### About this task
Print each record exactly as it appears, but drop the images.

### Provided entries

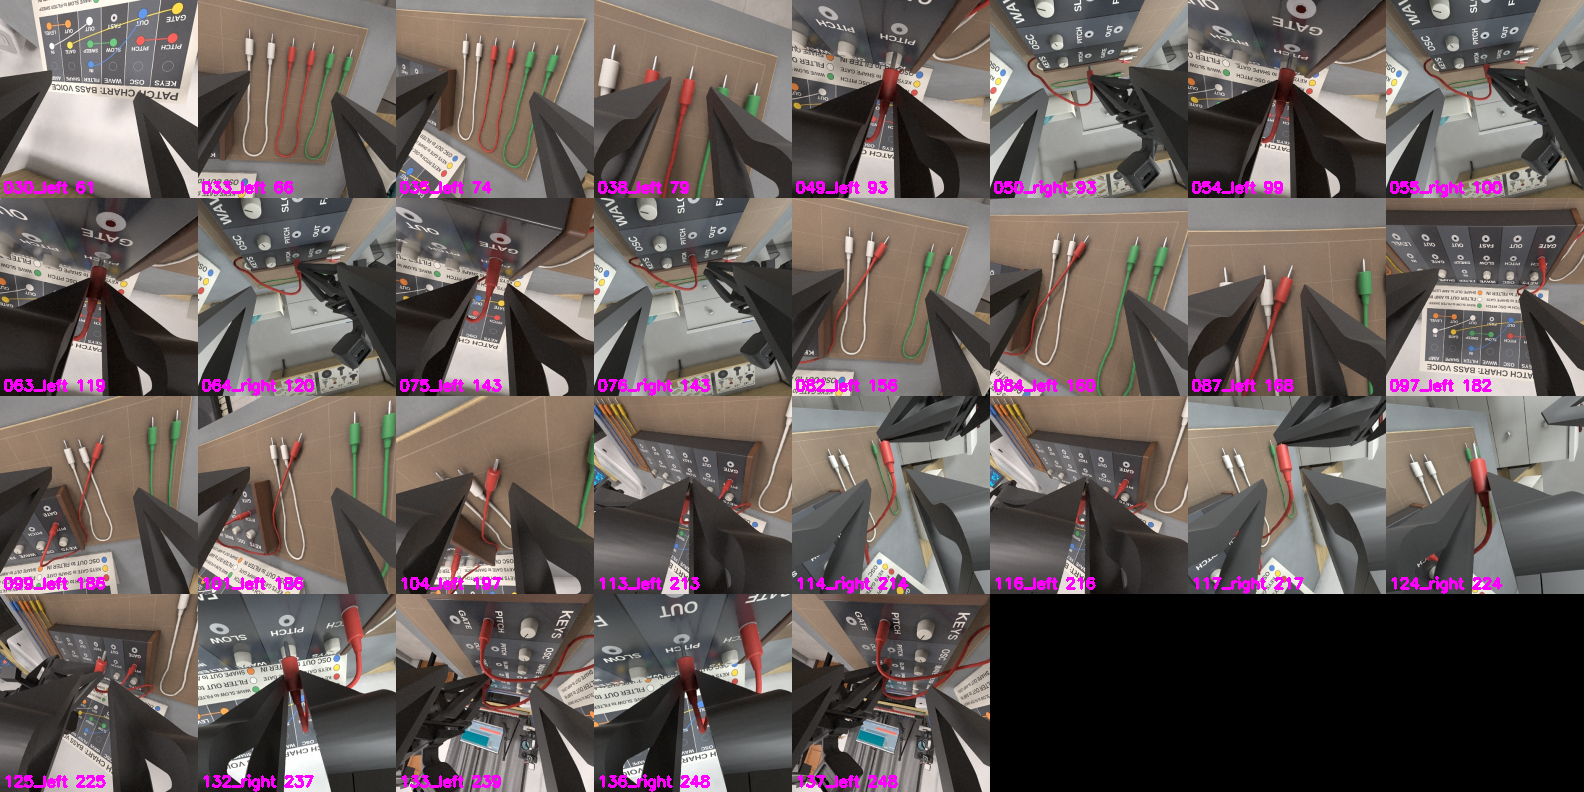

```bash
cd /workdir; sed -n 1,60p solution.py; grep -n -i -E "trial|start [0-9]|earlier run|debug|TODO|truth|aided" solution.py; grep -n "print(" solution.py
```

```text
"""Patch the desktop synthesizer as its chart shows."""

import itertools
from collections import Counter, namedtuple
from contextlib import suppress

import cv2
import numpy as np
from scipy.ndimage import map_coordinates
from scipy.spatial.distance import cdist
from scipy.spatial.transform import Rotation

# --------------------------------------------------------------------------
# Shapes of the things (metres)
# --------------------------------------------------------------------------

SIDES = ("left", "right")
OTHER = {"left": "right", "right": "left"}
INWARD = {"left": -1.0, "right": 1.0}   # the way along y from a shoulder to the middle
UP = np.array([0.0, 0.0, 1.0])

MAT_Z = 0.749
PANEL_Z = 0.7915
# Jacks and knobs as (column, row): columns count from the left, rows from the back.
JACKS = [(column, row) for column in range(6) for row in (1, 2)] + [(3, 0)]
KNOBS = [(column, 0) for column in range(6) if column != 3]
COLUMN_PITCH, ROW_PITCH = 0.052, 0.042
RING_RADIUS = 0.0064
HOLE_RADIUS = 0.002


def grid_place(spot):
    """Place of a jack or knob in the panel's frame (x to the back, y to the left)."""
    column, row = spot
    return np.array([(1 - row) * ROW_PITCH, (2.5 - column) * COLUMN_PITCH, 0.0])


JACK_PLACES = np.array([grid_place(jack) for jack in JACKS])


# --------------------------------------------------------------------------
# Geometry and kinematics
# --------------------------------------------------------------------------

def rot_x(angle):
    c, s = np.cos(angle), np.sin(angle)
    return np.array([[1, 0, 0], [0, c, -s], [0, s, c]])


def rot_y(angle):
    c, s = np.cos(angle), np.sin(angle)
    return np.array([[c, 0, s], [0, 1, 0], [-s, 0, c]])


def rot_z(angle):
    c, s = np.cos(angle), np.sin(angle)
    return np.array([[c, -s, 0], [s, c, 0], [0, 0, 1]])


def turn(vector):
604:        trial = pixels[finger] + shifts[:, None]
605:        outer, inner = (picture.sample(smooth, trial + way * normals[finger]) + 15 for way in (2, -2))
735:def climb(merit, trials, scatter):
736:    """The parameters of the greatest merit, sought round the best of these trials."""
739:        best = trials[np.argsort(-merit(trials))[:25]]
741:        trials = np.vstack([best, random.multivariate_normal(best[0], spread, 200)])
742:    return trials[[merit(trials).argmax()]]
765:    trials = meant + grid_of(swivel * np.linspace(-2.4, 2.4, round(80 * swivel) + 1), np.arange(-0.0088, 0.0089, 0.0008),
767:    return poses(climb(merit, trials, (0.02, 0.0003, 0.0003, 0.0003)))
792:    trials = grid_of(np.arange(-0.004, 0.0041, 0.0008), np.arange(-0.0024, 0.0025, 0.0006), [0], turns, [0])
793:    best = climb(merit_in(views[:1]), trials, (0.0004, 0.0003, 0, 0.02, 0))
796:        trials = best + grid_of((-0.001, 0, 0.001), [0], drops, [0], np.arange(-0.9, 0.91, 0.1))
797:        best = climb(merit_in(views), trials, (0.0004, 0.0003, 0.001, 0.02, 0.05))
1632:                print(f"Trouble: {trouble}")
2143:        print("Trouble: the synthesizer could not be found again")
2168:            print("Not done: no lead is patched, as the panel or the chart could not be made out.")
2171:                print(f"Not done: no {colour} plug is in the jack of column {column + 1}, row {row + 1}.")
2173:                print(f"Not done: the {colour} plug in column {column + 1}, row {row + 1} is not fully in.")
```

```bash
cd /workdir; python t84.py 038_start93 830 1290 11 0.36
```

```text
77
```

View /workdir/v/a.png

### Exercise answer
```bash
cd /workdir; sed -n 1,60p solution.py; grep -n -i -E "trial|start [0-9]|earlier run|debug|TODO|truth|aided" solution.py; grep -n "print(" solution.py
```

```text
"""Patch the desktop synthesizer as its chart shows."""

import itertools
from collections import Counter, namedtuple
from contextlib import suppress

import cv2
import numpy as np
from scipy.ndimage import map_coordinates
from scipy.spatial.distance import cdist
from scipy.spatial.transform import Rotation

# --------------------------------------------------------------------------
# Shapes of the things (metres)
# --------------------------------------------------------------------------

SIDES = ("left", "right")
OTHER = {"left": "right", "right": "left"}
INWARD = {"left": -1.0, "right": 1.0}   # the way along y from a shoulder to the middle
UP = np.array([0.0, 0.0, 1.0])

MAT_Z = 0.749
PANEL_Z = 0.7915
# Jacks and knobs as (column, row): columns count from the left, rows from the back.
JACKS = [(column, row) for column in range(6) for row in (1, 2)] + [(3, 0)]
KNOBS = [(column, 0) for column in range(6) if column != 3]
COLUMN_PITCH, ROW_PITCH = 0.052, 0.042
RING_RADIUS = 0.0064
HOLE_RADIUS = 0.002


def grid_place(spot):
    """Place of a jack or knob in the panel's frame (x to the back, y to the left)."""
    column, row = spot
    return np.array([(1 - row) * ROW_PITCH, (2.5 - column) * COLUMN_PITCH, 0.0])


JACK_PLACES = np.array([grid_place(jack) for jack in JACKS])


# --------------------------------------------------------------------------
# Geometry and kinematics
# --------------------------------------------------------------------------

def rot_x(angle):
    c, s = np.cos(angle), np.sin(angle)
    return np.array([[1, 0, 0], [0, c, -s], [0, s, c]])


def rot_y(angle):
    c, s = np.cos(angle), np.sin(angle)
    return np.array([[c, 0, s], [0, 1, 0], [-s, 0, c]])


def rot_z(angle):
    c, s = np.cos(angle), np.sin(angle)
    return np.array([[c, -s, 0], [s, c, 0], [0, 0, 1]])


def turn(vector):
604:        trial = pixels[finger] + shifts[:, None]
605:        outer, inner = (picture.sample(smooth, trial + way * normals[finger]) + 15 for way in (2, -2))
735:def climb(merit, trials, scatter):
736:    """The parameters of the greatest merit, sought round the best of these trials."""
739:        best = trials[np.argsort(-merit(trials))[:25]]
741:        trials = np.vstack([best, random.multivariate_normal(best[0], spread, 200)])
742:    return trials[[merit(trials).argmax()]]
765:    trials = meant + grid_of(swivel * np.linspace(-2.4, 2.4, round(80 * swivel) + 1), np.arange(-0.0088, 0.0089, 0.0008),
767:    return poses(climb(merit, trials, (0.02, 0.0003, 0.0003, 0.0003)))
792:    trials = grid_of(np.arange(-0.004, 0.0041, 0.0008), np.arange(-0.0024, 0.0025, 0.0006), [0], turns, [0])
793:    best = climb(merit_in(views[:1]), trials, (0.0004, 0.0003, 0, 0.02, 0))
796:        trials = best + grid_of((-0.001, 0, 0.001), [0], drops, [0], np.arange(-0.9, 0.91, 0.1))
797:        best = climb(merit_in(views), trials, (0.0004, 0.0003, 0.001, 0.02, 0.05))
1632:                print(f"Trouble: {trouble}")
2143:        print("Trouble: the synthesizer could not be found again")
2168:            print("Not done: no lead is patched, as the panel or the chart could not be made out.")
2171:                print(f"Not done: no {colour} plug is in the jack of column {column + 1}, row {row + 1}.")
2173:                print(f"Not done: the {colour} plug in column {column + 1}, row {row + 1} is not fully in.")
```

```bash
cd /workdir; python t84.py 038_start93 830 1290 11 0.36
```

```text
77
```

View /workdir/v/a.png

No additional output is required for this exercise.